You CAN Overcome Your Weight Loss Plateau!
We’ve all been there. You’ve lost almost all the weight you wanted except for those last few pounds. Your body seems to have adjusted to this new weight and won’t budge any lower. This is exactly what happened…your body and your metabolism have adjusted to your weight loss efforts and now your scale is stuck 5 pounds above where you want it.
Don’t worry, there are some things that you can do to start the scales moving in a downward direction again. You have been doing the same exercises and eating the same foods to get you where you are now. You just need a few slight adjustments to get your body back on track and out of that rut. Try one or more of the following tips to help get your body back in weight loss mode.
1. Eat carbohydrates earlier in the day.
Although we need carbohydrates to maintain our energy levels throughout the day, we definitely have control over when we eat them. By eating the majority of your carbohydrate servings before late afternoon, you give your body a chance to use the carbohydrates for energy instead of being converted to fate while you are sleeping. If you are one of those people who need a bedtime snack, try some veggies or fruit accompanied by organic peanut butter to get you through the night.

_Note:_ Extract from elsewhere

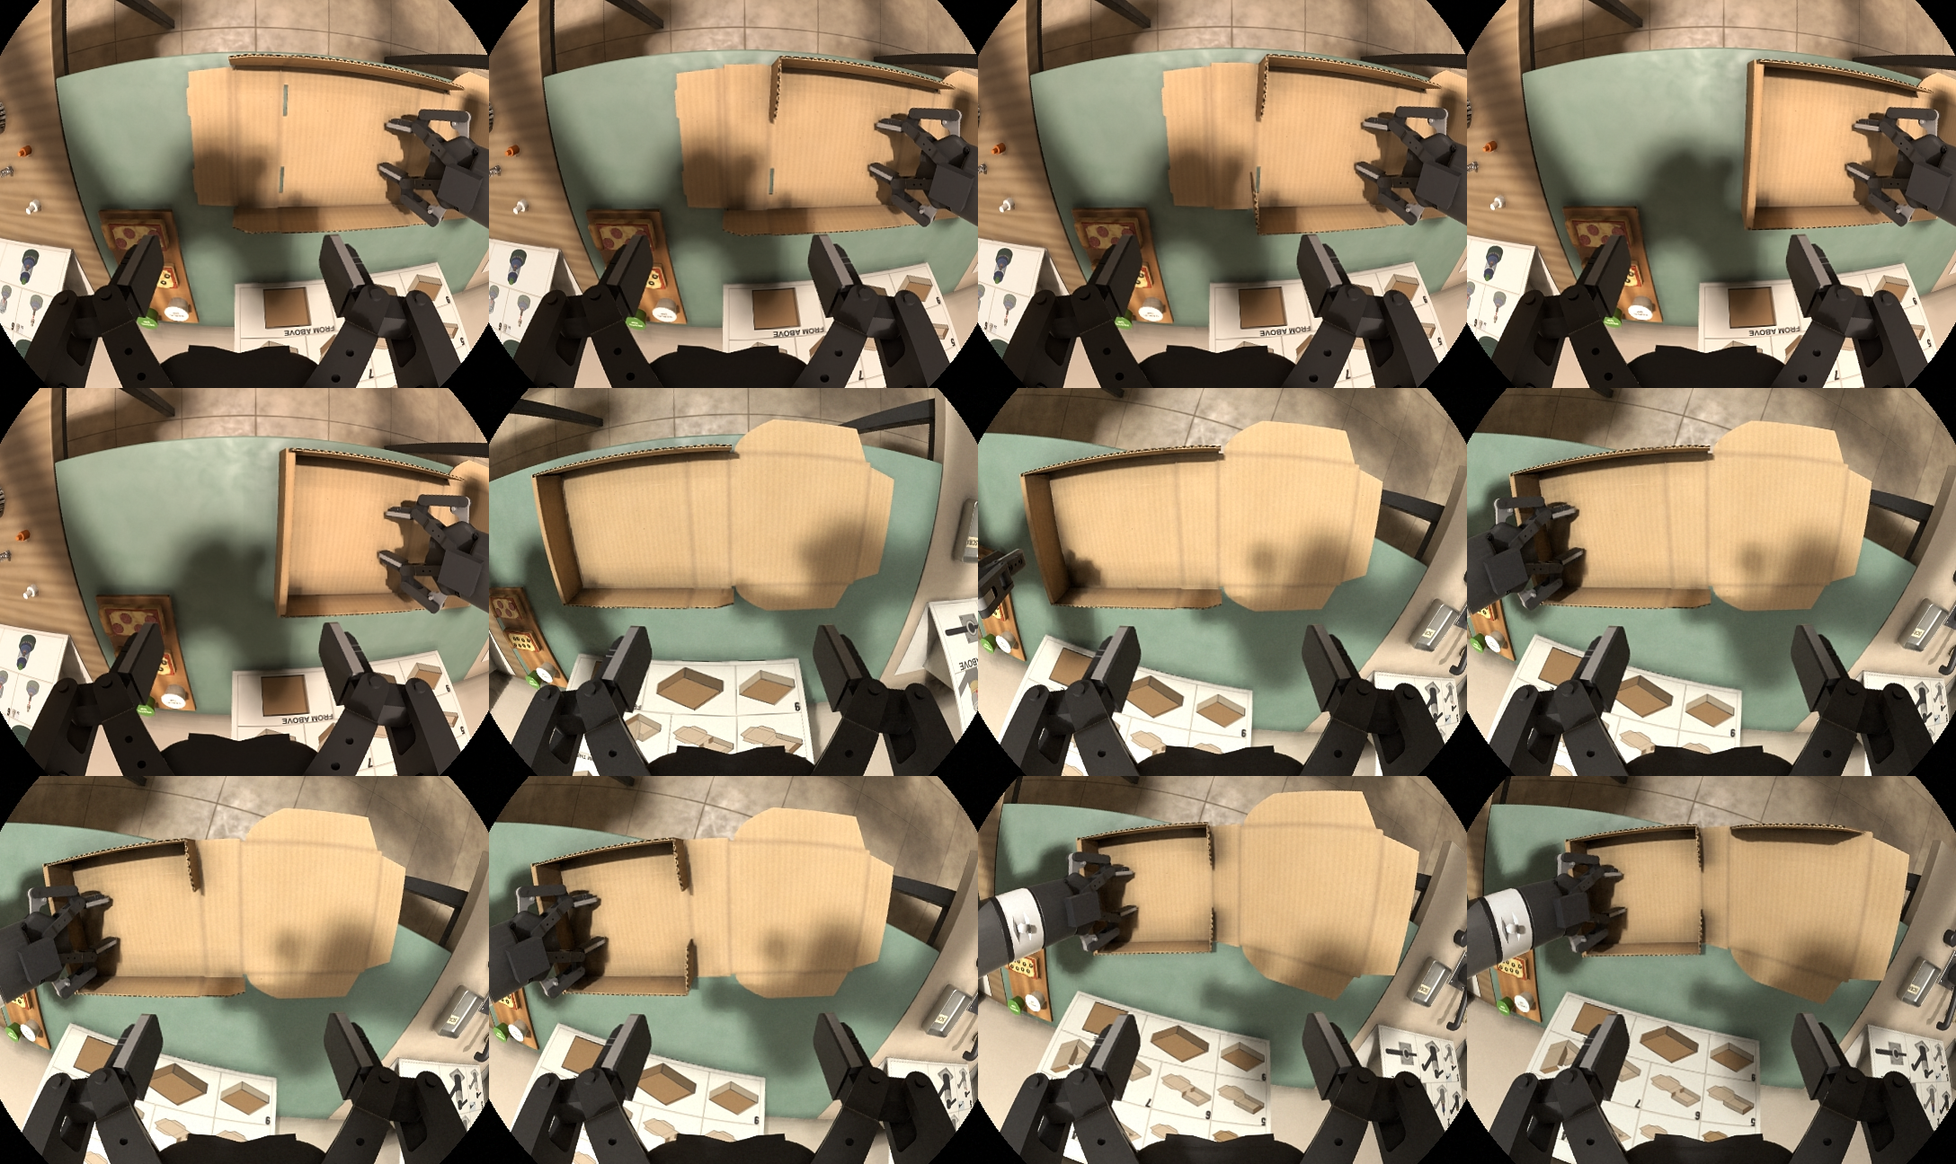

2. Add an extra day of cardio onto your workout schedule.
If you can squeeze in an extra hour of cardiovascular training each week, you can overcome your weight loss plateau fairly quickly. I don’t necessarily mean going to the gym an extra day because that could get boring very quickly. Why not schedule a flag football game with your friends, take a hike with your significant other, or even go roller skating with your kids. All of these things can help you burn extra calories while having some fun at the same time.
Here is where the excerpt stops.